Les stratégies de gestion de l’or diffèrent d’un pays à l’autre. En Afrique du Sud, par exemple, l’or est conservé dans les réserves internationales non seulement pour sa stabilité perçue, mais aussi pour sa valeur symbolique en tant qu’instrument de réserve spécial. À l’inverse, dans plusieurs pays d’Afrique de l’Ouest, l’accumulation récente d’or reste limitée en volume mais rapide en rythme, ce qui accroît la vulnérabilité face aux fluctuations des prix mondiaux.

 

« Les marchés d’Afrique subsaharienne, qui commencent seulement à constituer des réserves d’or, pourraient subir des pertes à long terme », estime BMI.

 

Autre facteur souvent sous-estimé dans les politiques d’accumulation : les coûts logistiques. Le stockage sécurisé de l’or, son transport et sa protection exigent des infrastructures spécifiques. Ces charges, bien que peu visibles, représentent un fardeau non négligeable pour les pays émergents, notamment ceux disposant de moyens logistiques limités.

 

Enfin, il convient de rappeler que l’or reste un actif non rémunérateur. Contrairement à d'autres placements de réserve — obligations d’État, placements monétaires — il ne génère pas de rendement. Cela implique un arbitrage délicat pour les banques centrales africaines : sécuriser leurs avoirs sans pour autant sacrifier la performance financière de leurs portefeuilles.

 

« Les exportateurs d’or sont fortement exposés aux risques de prix, l’or constituant une part considérable des recettes d’exportation de la région », rappelle Fitch Solutions BMI.

 

En définitive, si l’accumulation d’or constitue une réponse légitime à la montée des incertitudes économiques mondiales, elle n’est pas sans conséquences. Elle impose une gestion rigoureuse, une évaluation régulière des risques et, surtout, une vision stratégique à long terme.
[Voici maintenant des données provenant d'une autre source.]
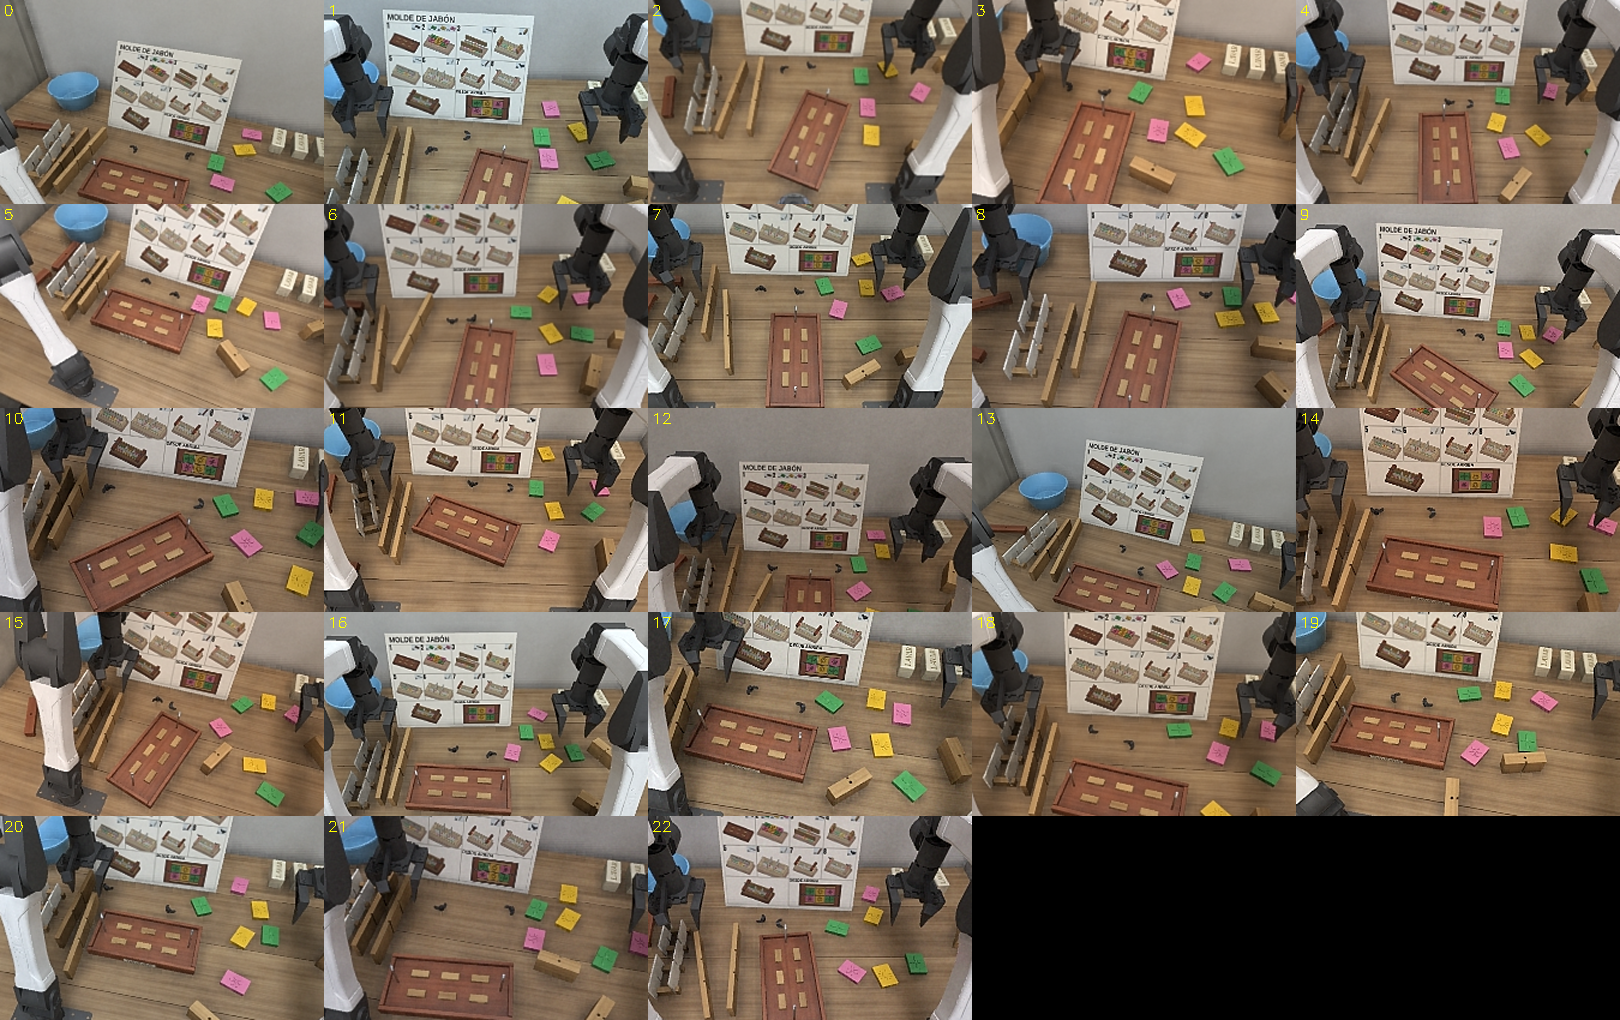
Le métal jaune peut être un bouclier, mais mal manié, il peut aussi devenir une charge.

 

À retenir :

 

-      L’accumulation d’or progresse dans les réserves des banques centrales africaines, dans un contexte de forte incertitude mondiale.

 

-      Les principaux risques identifiés sont la volatilité du prix, la faible liquidité, et les coûts cachés (stockage, sécurité).

 

Les pays qui démarrent cette stratégie d'accumulation sont les plus exposés à moyen terme.